Suppose the search had been successful. The student’s first search returned several hits and each item was indeed in the collection. Then search cost was low and benefits were high. The 1980s saw the change from card-catalog searching to OPAC searching. During card-catalog searching, one had no option to use keywords to articulate a search query. Patrons were accustomed to searching by subject, and most continued to do so on the online catalog. At first, very few ventured to try keyword searching. Within a decade, keyword searching increased and subject searching became as useless to patrons on OPACs as keyword searching was to patrons in the card catalog. This is not surprising, since keyword searching and OPACs have on the whole provided a better cost-to-gain ratio.

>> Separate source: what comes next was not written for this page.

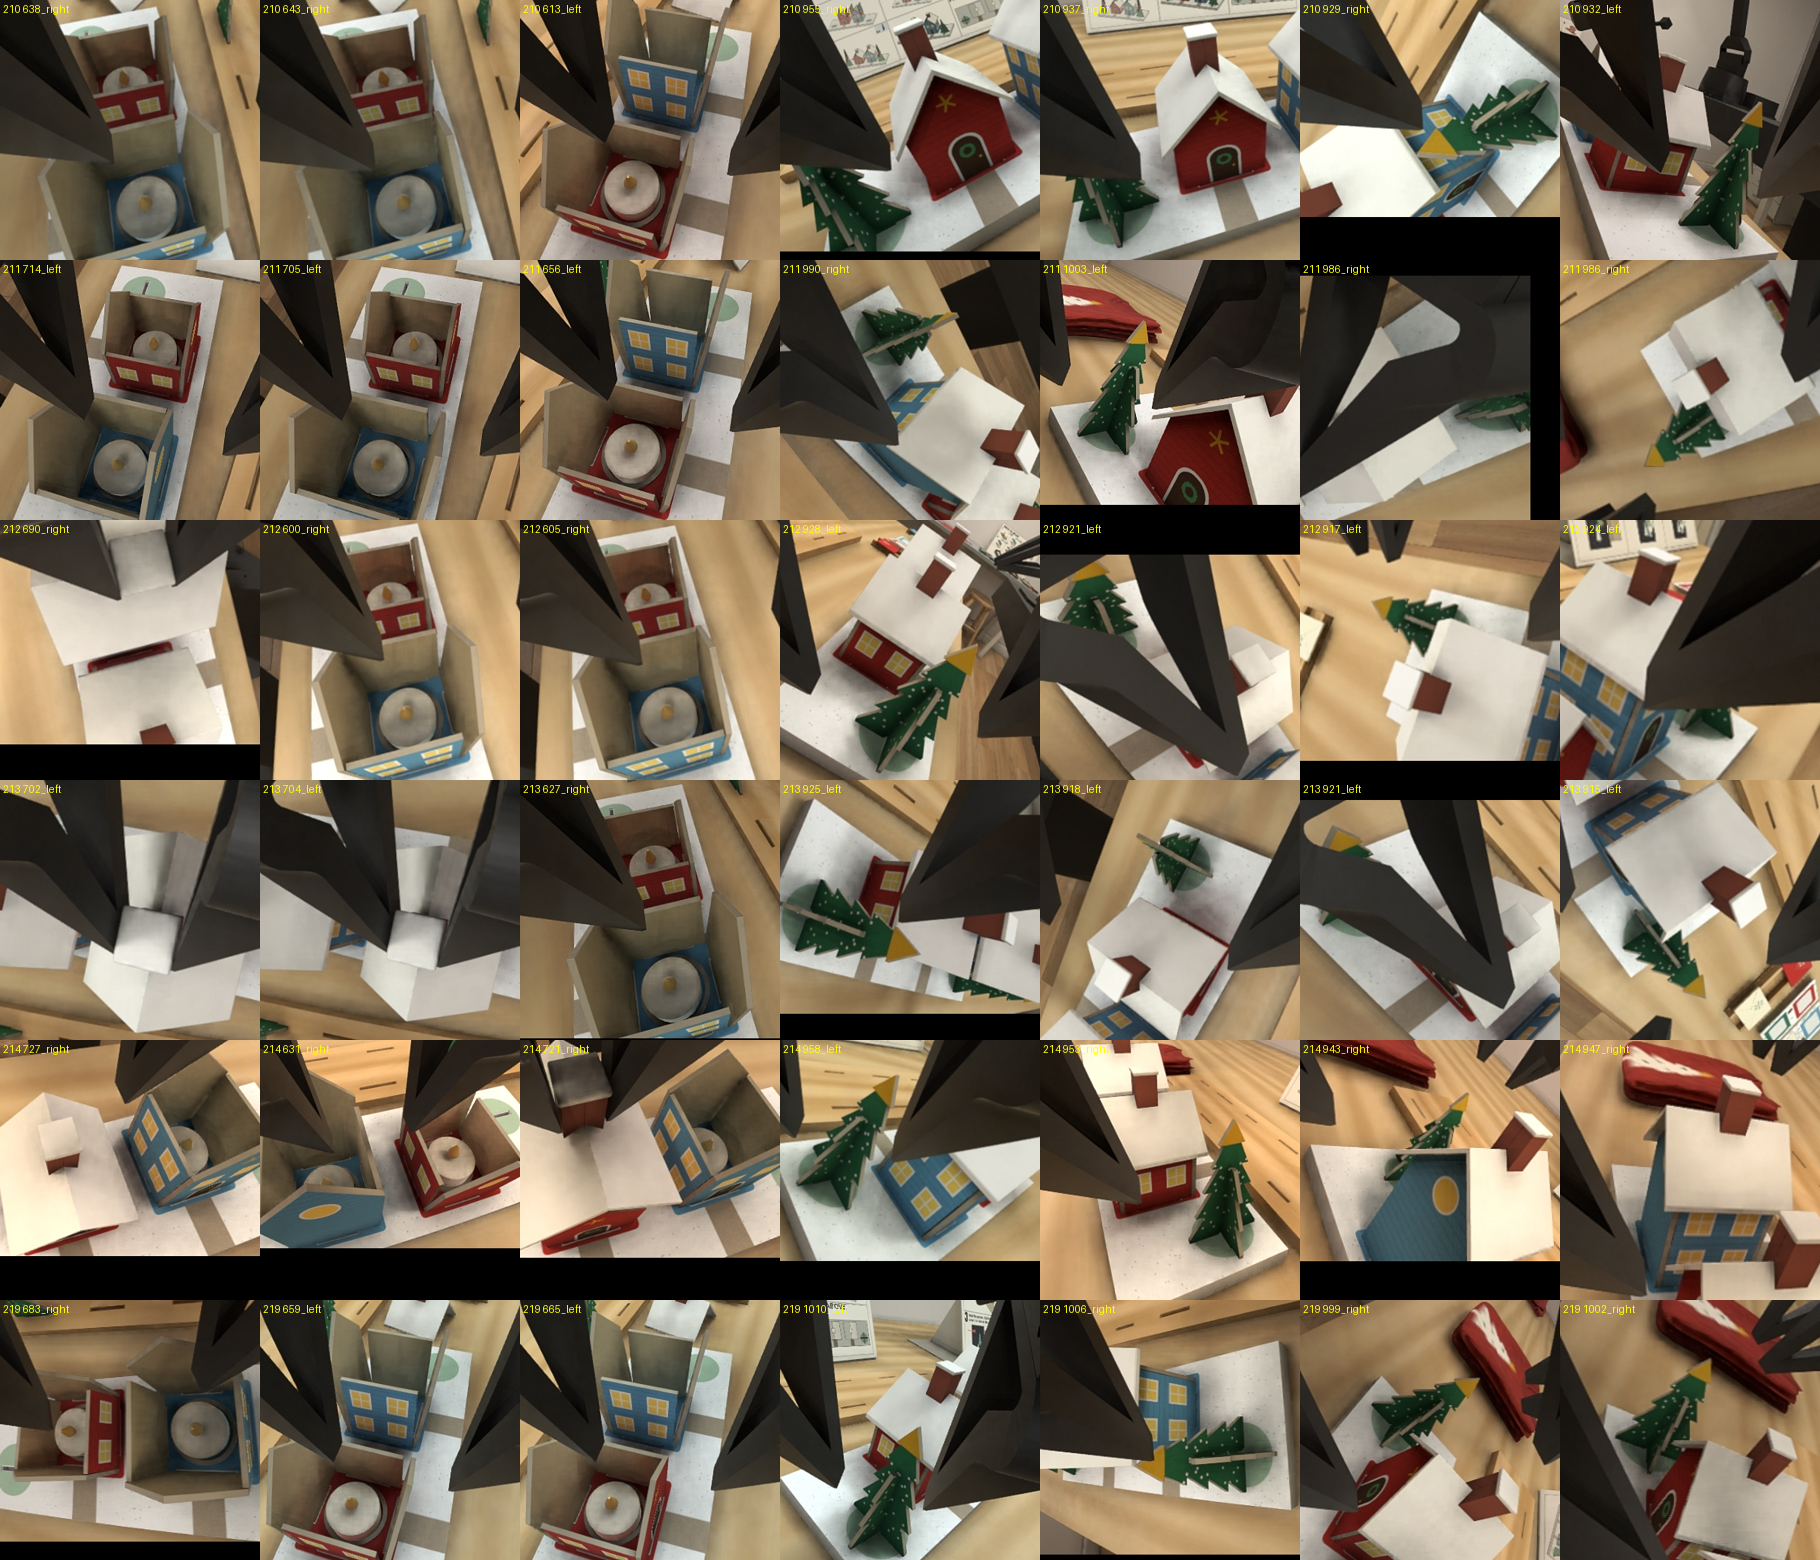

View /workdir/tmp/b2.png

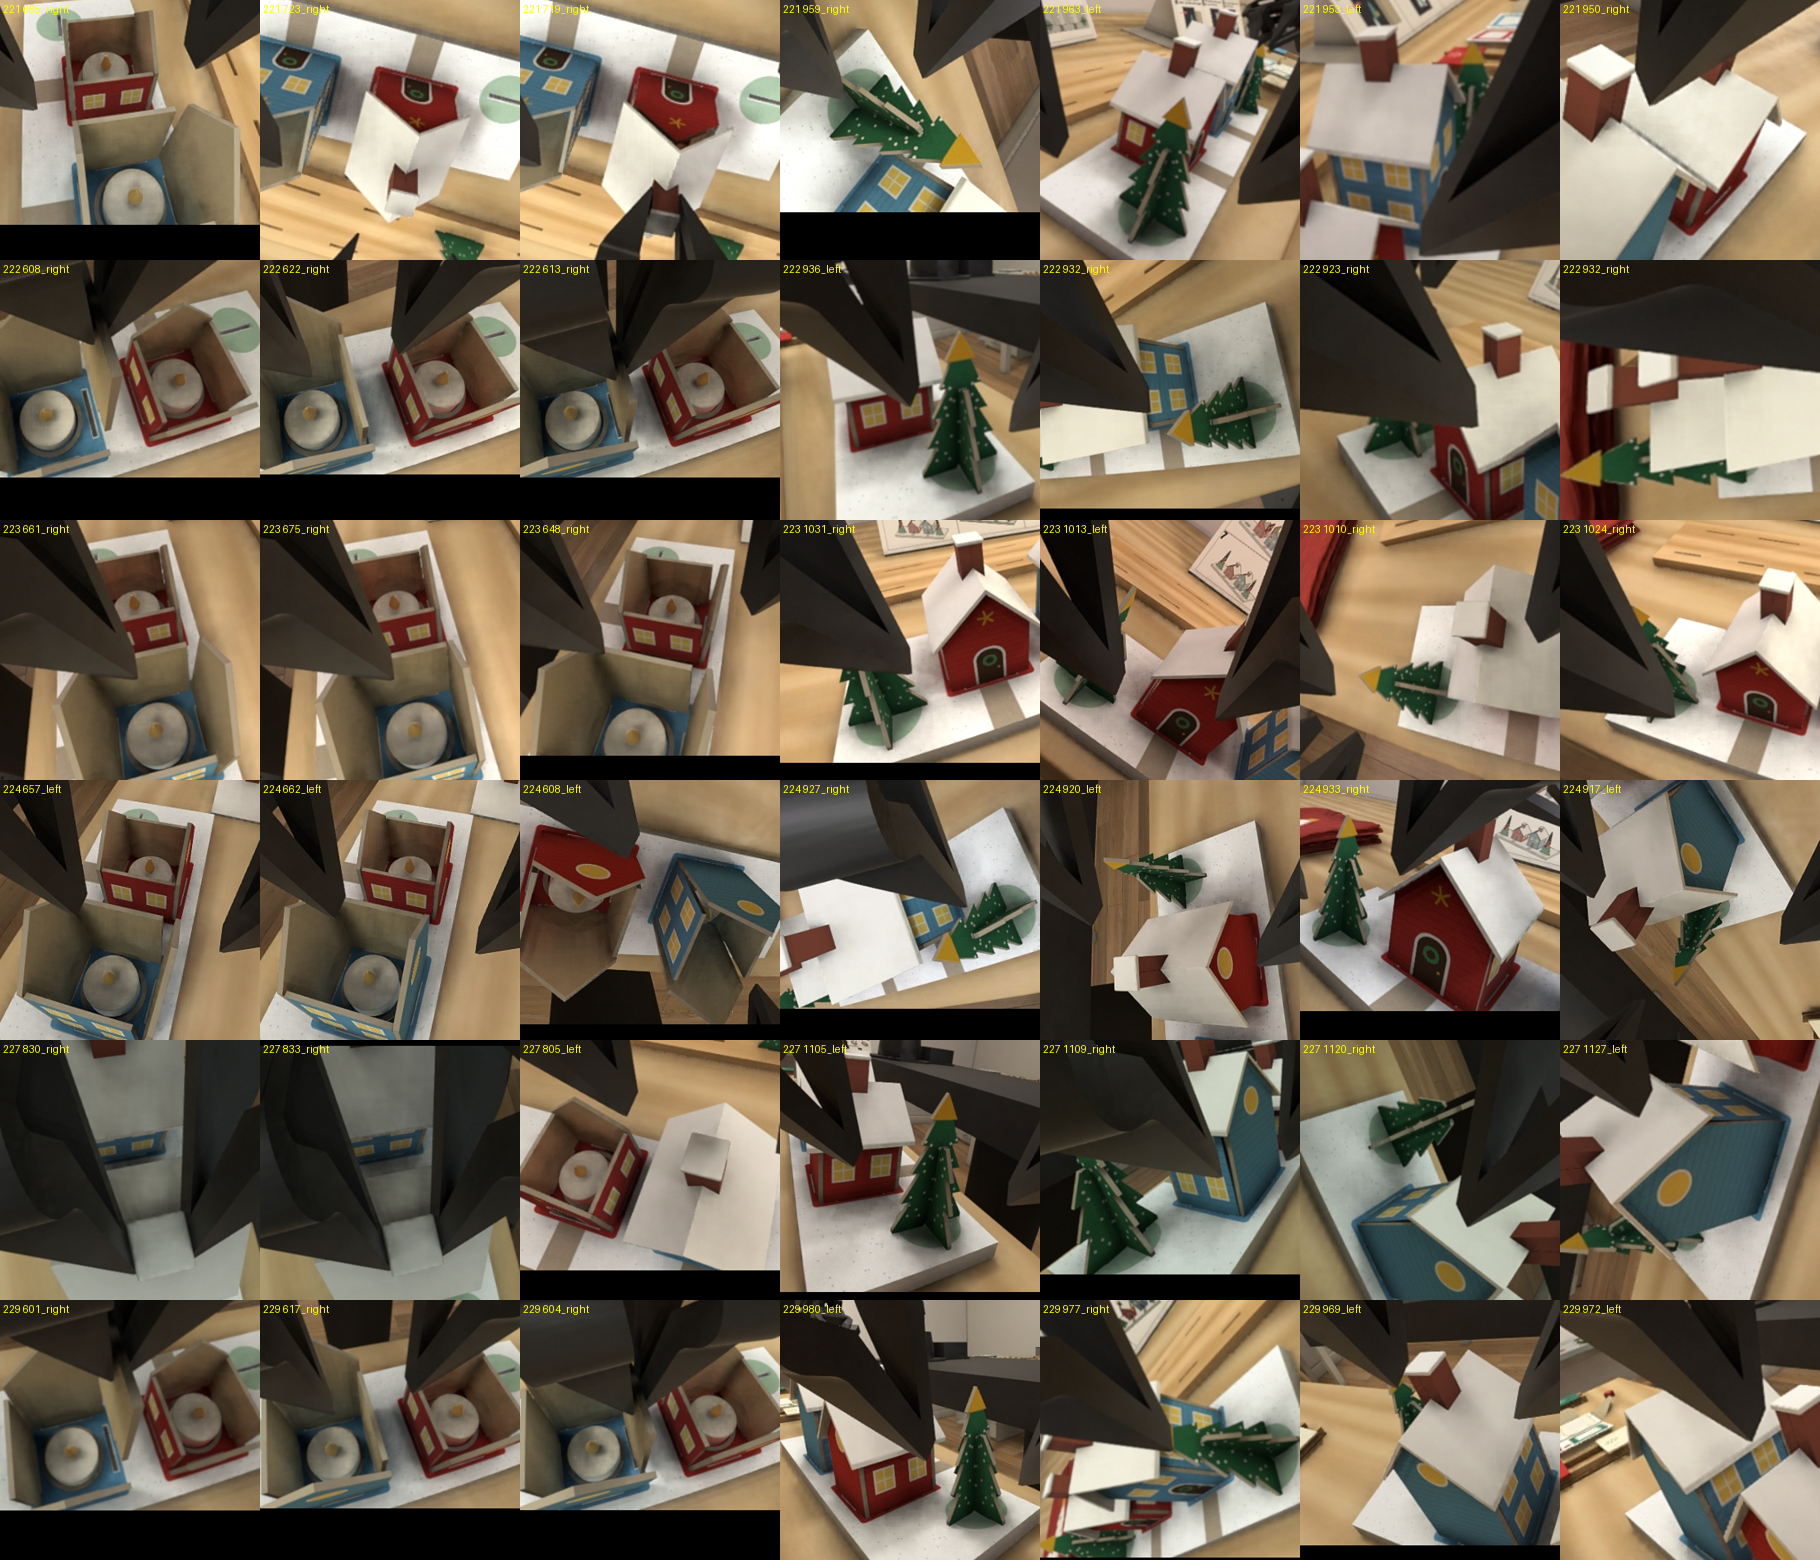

Optimal foraging attempts to expend the fewest calories possible for the greatest benefit during the combined efforts for searching and handling. The idea is to bring the apex (indicated with the arrow) to such a position that benefits for searching and handling are high and cost is low (Churchill, 1998). While such optimization may be the goal of automation, it has yet to be achieved (Borgman, 1996).

In the literature of evolutionary ecology and anthropology, optimal foraging contains the same fundamental elements:

1. 
   an actor (defined as an individual organism) that pursues or chooses alternative strategies and tactics;
   
2. 
   a strategy that identifies available options;
   
3. 
   a currency that defines and analyzes the cost-benefit structure and measurement of gain available;
   
4. 
   a set of constraints in which the strategies and payoffs are determined (Smith and Winterhalder, 1992).
   

This method can be seamlessly applied to hunter-gatherers who are seeking any type of resource, or attempting to fill a gap in their knowledge stores. Depending on the particular need, an actor may be on a general search for something that will fill the gap. Other times, the forager is on a more determined quest and will bypass many other types of information, food, calories, and so on, in order to satisfy a more specific or articulated need.